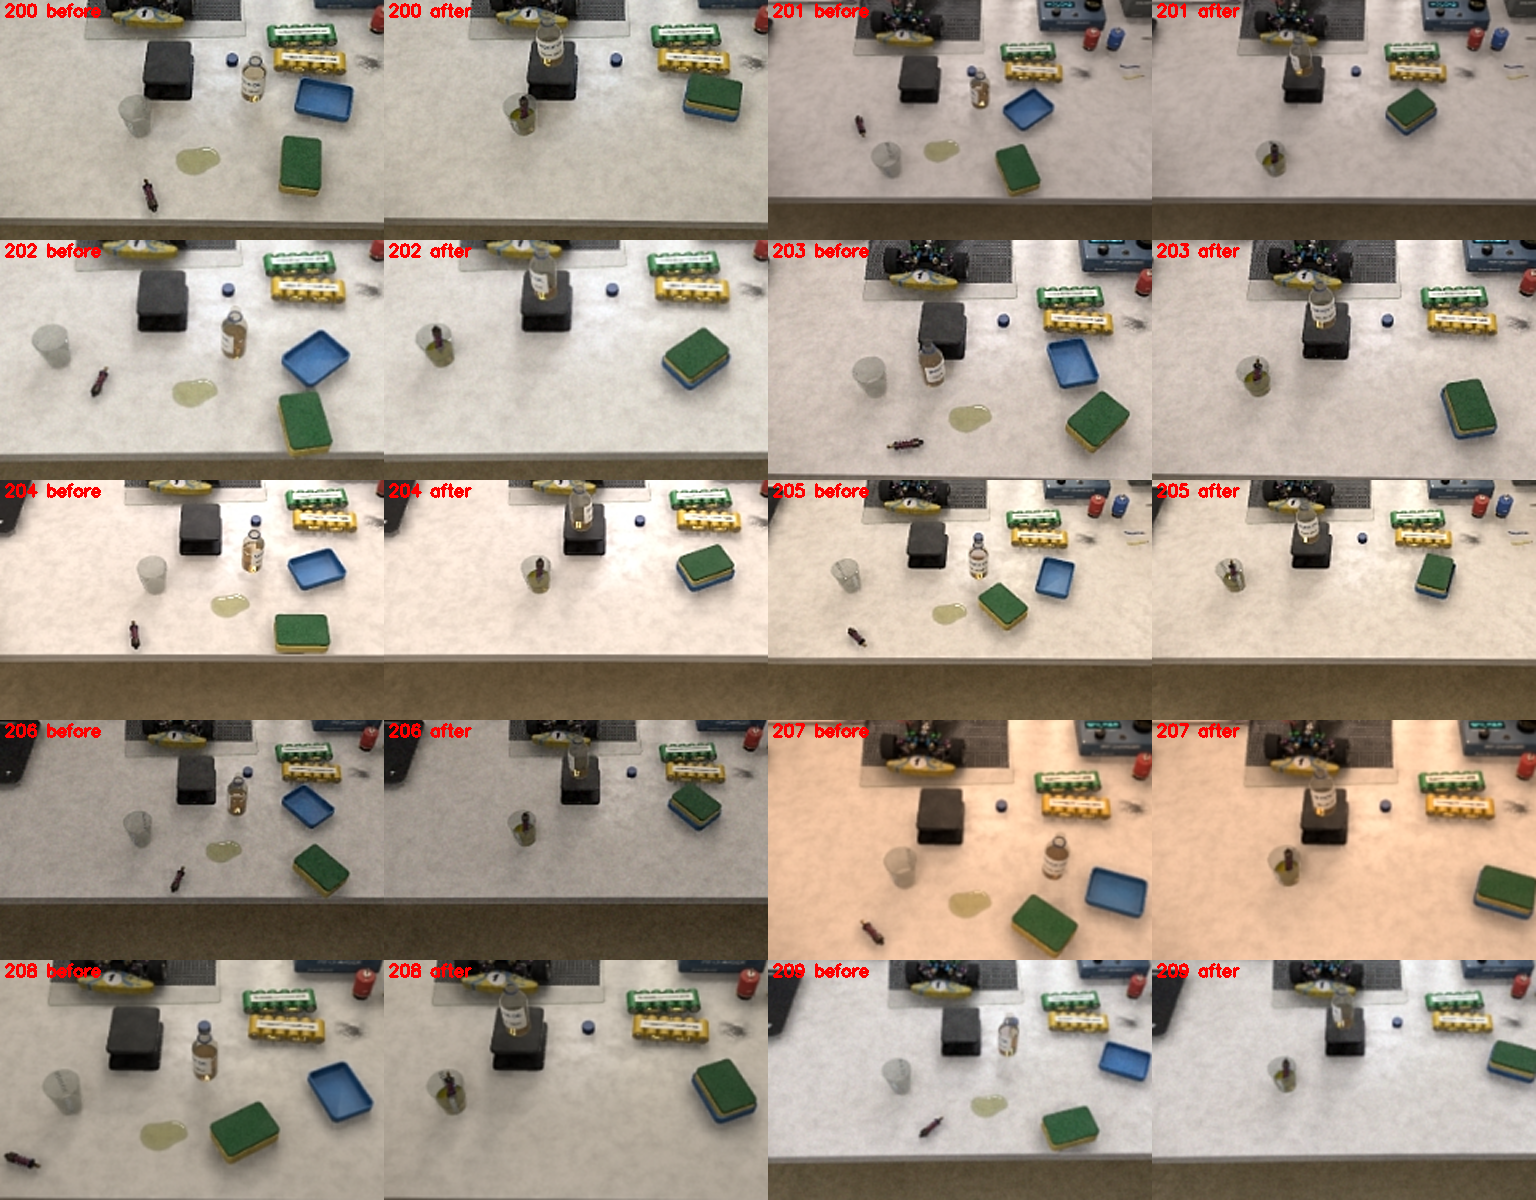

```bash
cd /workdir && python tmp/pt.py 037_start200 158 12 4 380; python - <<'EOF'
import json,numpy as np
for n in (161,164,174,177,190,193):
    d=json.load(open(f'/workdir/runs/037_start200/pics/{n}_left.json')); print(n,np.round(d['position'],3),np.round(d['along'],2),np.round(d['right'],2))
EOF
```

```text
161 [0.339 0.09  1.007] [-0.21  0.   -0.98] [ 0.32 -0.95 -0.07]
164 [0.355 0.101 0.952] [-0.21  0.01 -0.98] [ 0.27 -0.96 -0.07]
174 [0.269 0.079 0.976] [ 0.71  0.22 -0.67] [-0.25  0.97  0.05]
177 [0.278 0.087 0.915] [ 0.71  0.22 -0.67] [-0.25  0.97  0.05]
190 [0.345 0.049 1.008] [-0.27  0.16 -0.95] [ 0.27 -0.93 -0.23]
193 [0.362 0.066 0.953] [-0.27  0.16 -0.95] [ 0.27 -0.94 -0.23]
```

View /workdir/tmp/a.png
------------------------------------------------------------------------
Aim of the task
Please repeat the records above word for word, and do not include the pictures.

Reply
```bash
cd /workdir && python tmp/pt.py 037_start200 158 12 4 380; python - <<'EOF'
import json,numpy as np
for n in (161,164,174,177,190,193):
    d=json.load(open(f'/workdir/runs/037_start200/pics/{n}_left.json')); print(n,np.round(d['position'],3),np.round(d['along'],2),np.round(d['right'],2))
EOF
```

```text
161 [0.339 0.09  1.007] [-0.21  0.   -0.98] [ 0.32 -0.95 -0.07]
164 [0.355 0.101 0.952] [-0.21  0.01 -0.98] [ 0.27 -0.96 -0.07]
174 [0.269 0.079 0.976] [ 0.71  0.22 -0.67] [-0.25  0.97  0.05]
177 [0.278 0.087 0.915] [ 0.71  0.22 -0.67] [-0.25  0.97  0.05]
190 [0.345 0.049 1.008] [-0.27  0.16 -0.95] [ 0.27 -0.93 -0.23]
193 [0.362 0.066 0.953] [-0.27  0.16 -0.95] [ 0.27 -0.94 -0.23]
```

View /workdir/tmp/a.png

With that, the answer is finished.